Ya, ini hari terakhirku menjalani aktivitas sebagai karyawan sebelum mendapatkan cuti selama kurang lebih dua minggu ke depan. Kepulangan kali ini bukan hanya sekadar untuk menghabiskan momen lebaran bersama keluarga tetapi juga karena pernikahan Kak Gianna yang akan dilaksanakan tepat empat hari setelah hari raya Idul Fitri.

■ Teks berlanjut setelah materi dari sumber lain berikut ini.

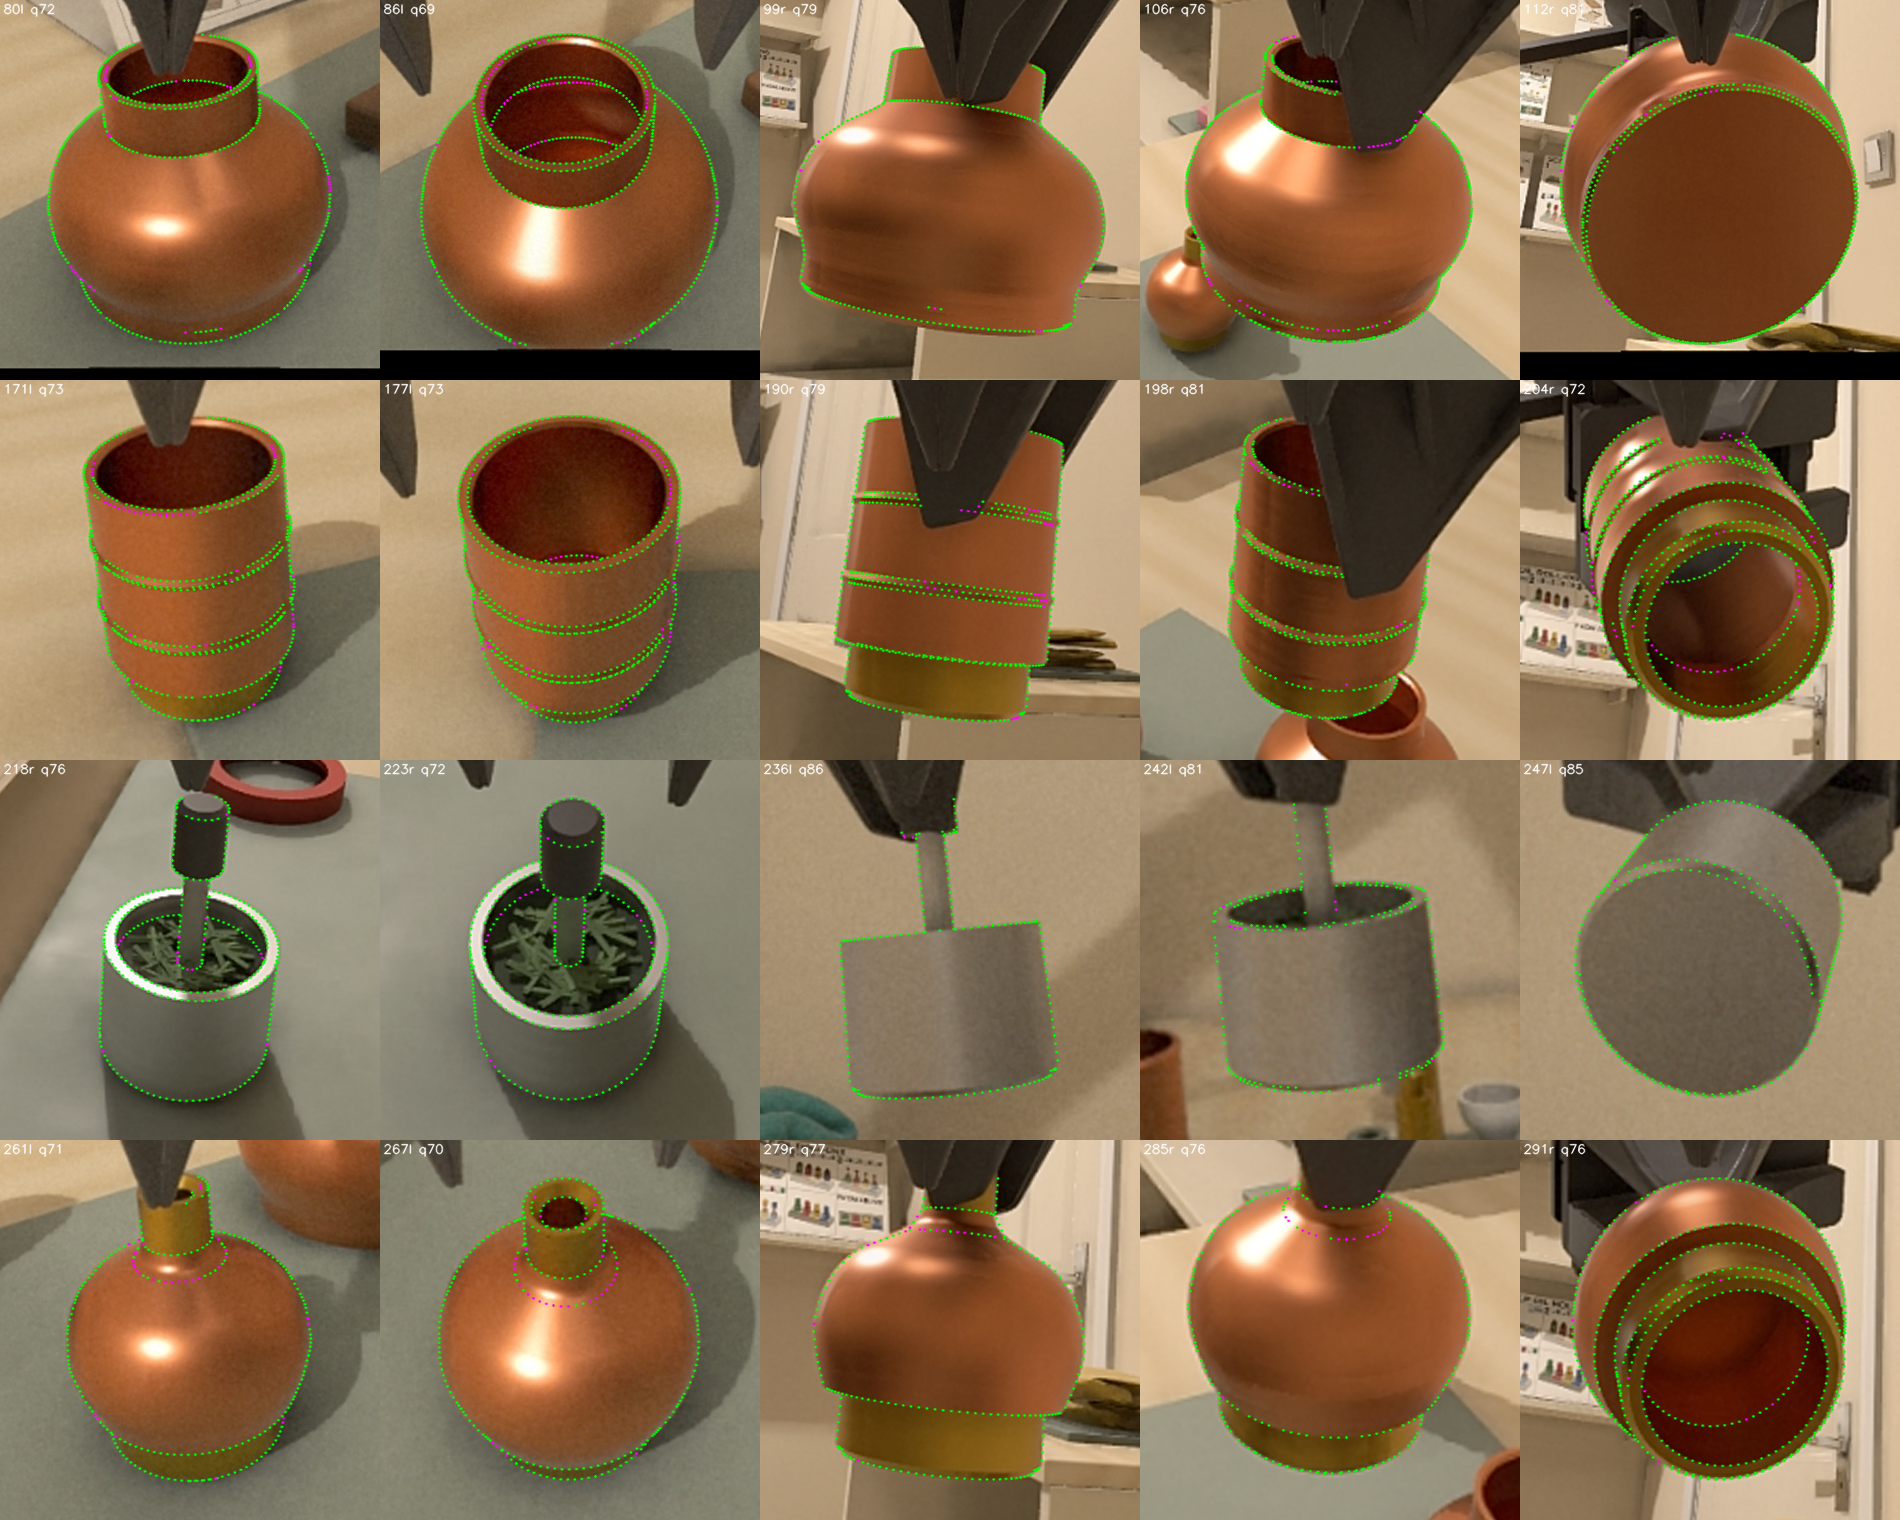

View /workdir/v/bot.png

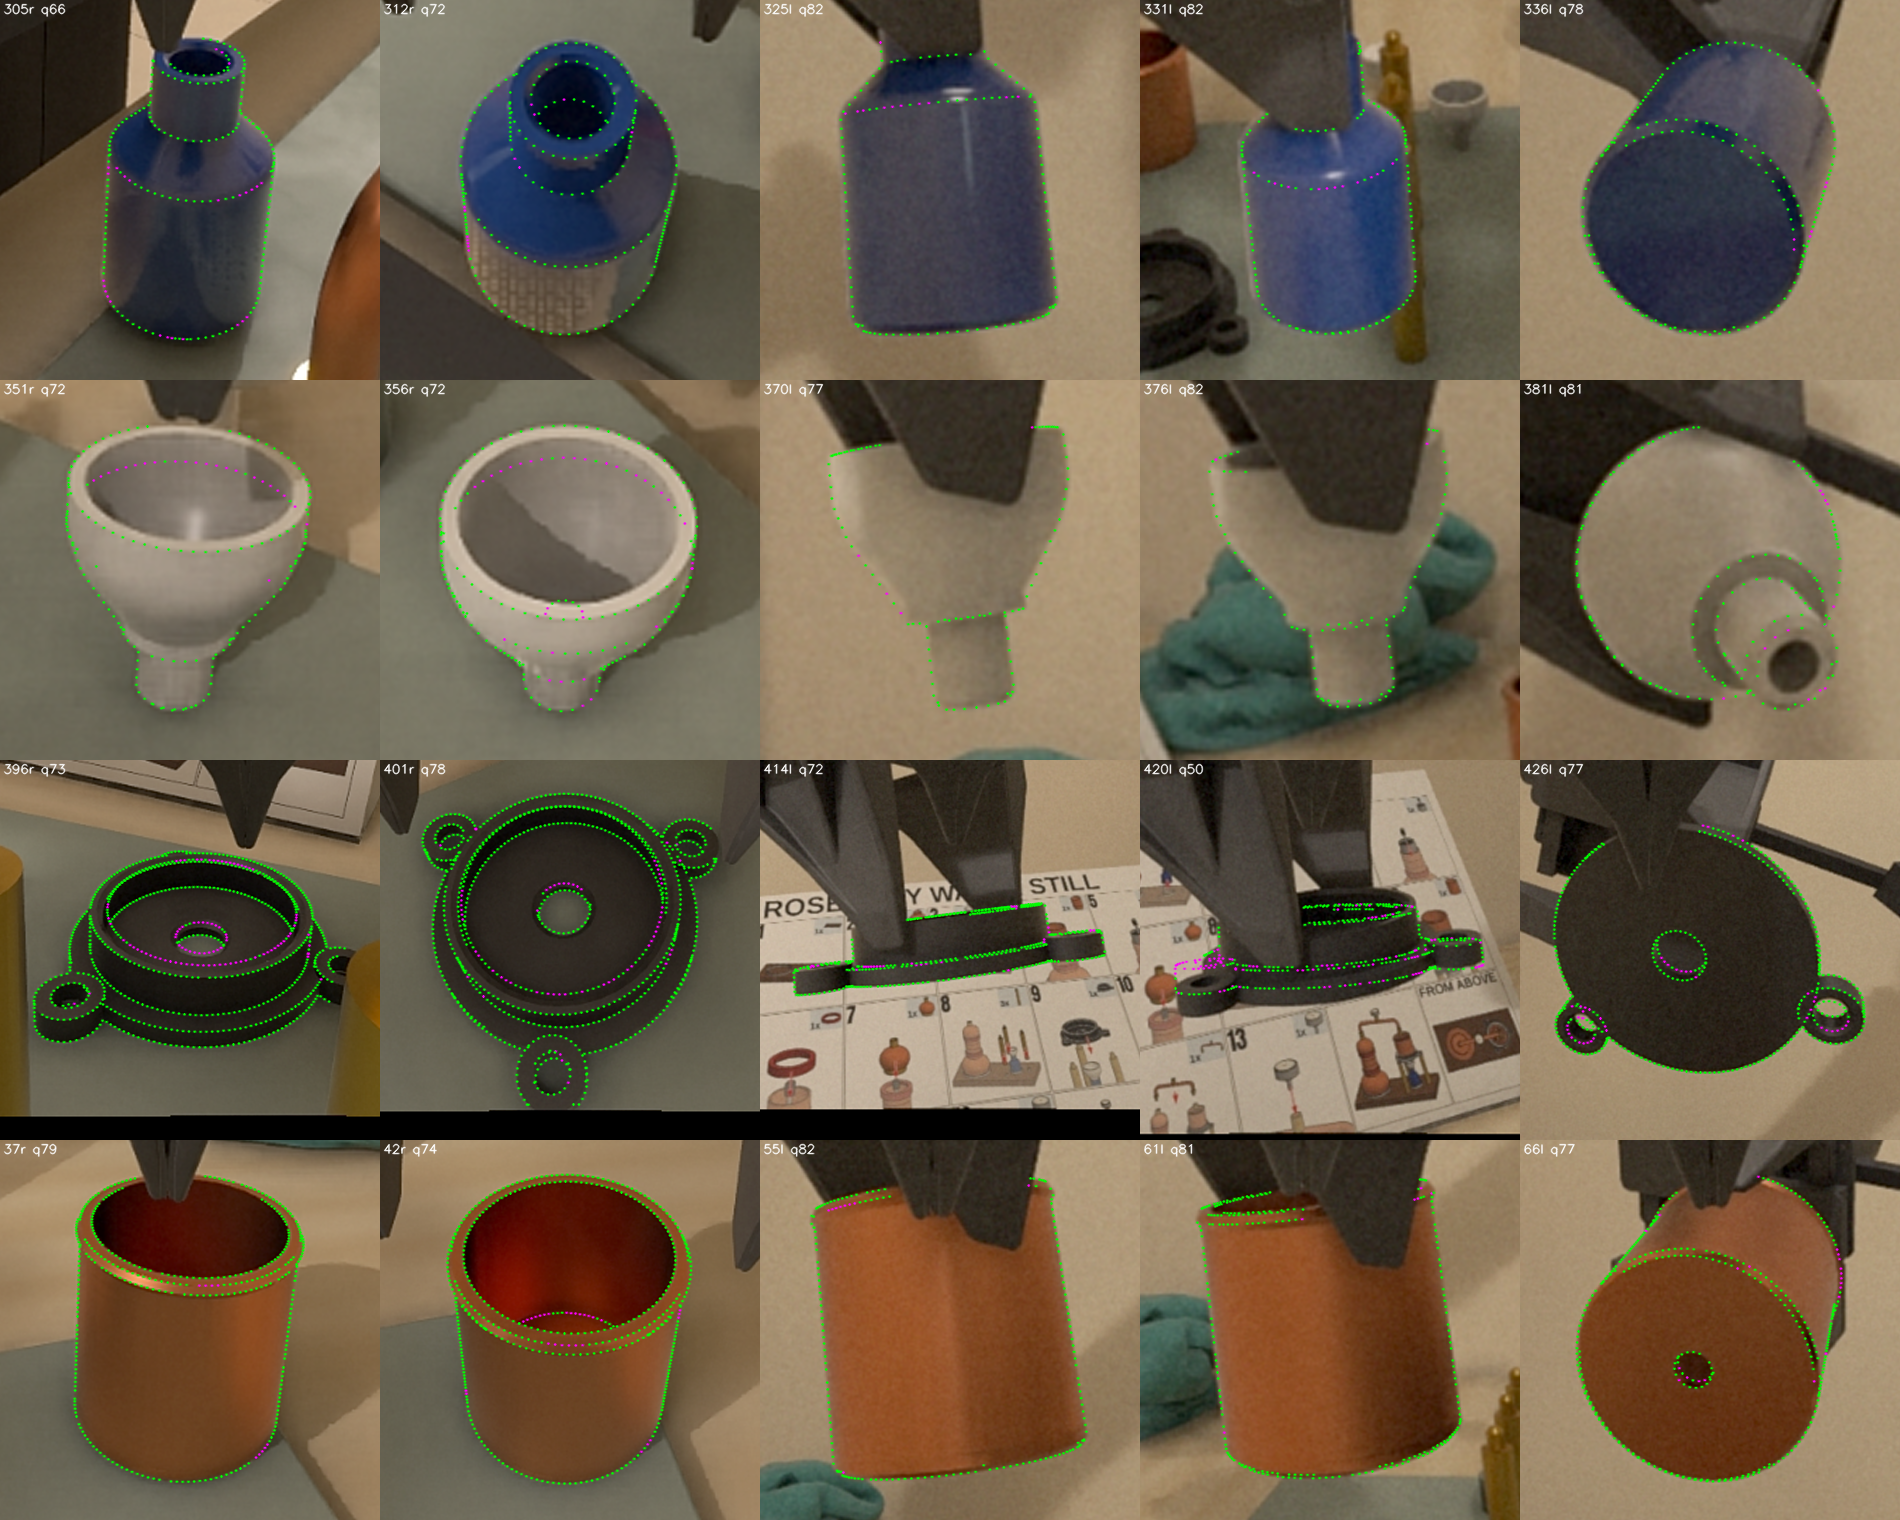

Sejak satu minggu terakhir ini Kak Gianna gencar sekali menghubungiku, memastikan kalau aku tidak akan melewatkan moment istimewa dihidupnya. Aku sedikit merasa tak enak hati saat Kak Gianna dan Tante Lira memaksaku untuk memakai kebaya seragam dengan para perempuan di keluarga besar Gery. Acara pernikahan Kak Gianna ini adalah moment pertamaku berinteraksi dengan keluarga besar Gery. Ketika SMA, Gery selalu mengundang teman-teman kami yang lain baik laki-laki maupun perempuan sehingga aku tidak menjadi sosok yang begitu mencolok ketika itu. Tetapi nanti, kebaya seragam pastinya akan menarik perhatian.

Dering panggilan masuk dari ponsel mengalihkan perhatianku dari benda-benda yang berserakan di atas meja, menginterupsi kegiatan membereskan meja kerjaku sebelum pulang. Nama adik laki-laki dari Kak Gianna memenuhi layar ponselku.

'Gery Argantara is calling'

Aku tersenyum mengingat dulu laki-laki itu seringkali memprotes gaya penulisan nama untuk kontak di ponselku. Sebenarnya aku dan dia memiliki gaya yang sama, yaitu mencantumkan nama lengkap seseorang untuk kontak dan ditambahkan embel-embel institusi dibelakangnya. Namun, yang berbeda adalah kalau Gery menulis nama panggilan untuk seseorang yang merupakan teman dekatnya sedangkan aku hanya menghilangkan nama institusi untuk teman-teman terdekatku. Bahkan laki-laki itu hanya menulis namaku dengan 'La'. Kalau dia menyebutku terlalu kaku, maka aku menamainya terlalu malas.

"Halo, La. Pulang sendiri ya. Aku lembur nih tanggung biar nanti di rumah ga urus-urus kerjaan lagi." Seperti biasa, nada tanpa basa-basi Gery menyapaku begitu aku meletakkan ponsel ke telinga kiri.

"Iya. Jangan lupa makan malam. Jangan ganggu aku malam ini." Kebiasaan Gery kalau lembur adalah melewatkan makan malamnya dan kemudian mengganggu jam tidurku dengan menggedor pintu kamar tidurku untuk meminta dibuatkan sesuatu yang dapat dirinya konsumsi. Meski Gery adalah laki-laki mandiri yang suka bereksperimen dengan bahan-bahan masakan, tetapi itu hanya akan dilakukannya di hari sabtu atau minggu pagi hari. Ya, meski dalam satu bulan hanya melakukan satu atau dua kali.

"Kalau begitu masak sesuatu biar nanti aku tinggal makan." Aku memutar bola mata dengan kesal mendengar permintaannya. Laki-laki ini sungguh merepotkan.

"Ngga. Besok kita flight pagi, Ger. Aku belum packing. Capek." Menolak dengan nada tegas akan membuat Gery tidak meminta dua kali.

"Kalau begitu, kamu delivery bikin dua porsi."

"Ini bukan masalah aku ga mau repot masak atau delivery lebih. Tapi kamu harus makan tepat waktu lah. Aku kirim makanan aja ke kantor kamu nanti atau aku anterin sebelum pulang kalau kamu memang terlalu malas." Kebiasaan buruk Gery kalau sudah tenggelam dengan pekerjaannya adalah mengabaikan asupan gizi untuk tubuhnya. Kalau aku mengerjakan sesuatu dengan camilan, maka Gery hanya dengan secangkir kopi. Aku tidak terlalu mempermasalahkan kopinya, tapi situasinya. Laki-laki itu mengonsumsi kopi disaat perut kosong.

"Kamu kalau perhatian gini jadi lebih manis." Aku benar-benar ingin menendang tulang keringnya saat mendengar tawa yang begitu menggelegar usai menggodaku dengan kalimatnya yang begitu murahan, "Males, ah. Kamu ga peka kode banget. Tujuan aku kan biar ada alesan ke kamar kamu malem ini." Dasar laki-laki kurang kasih sayang.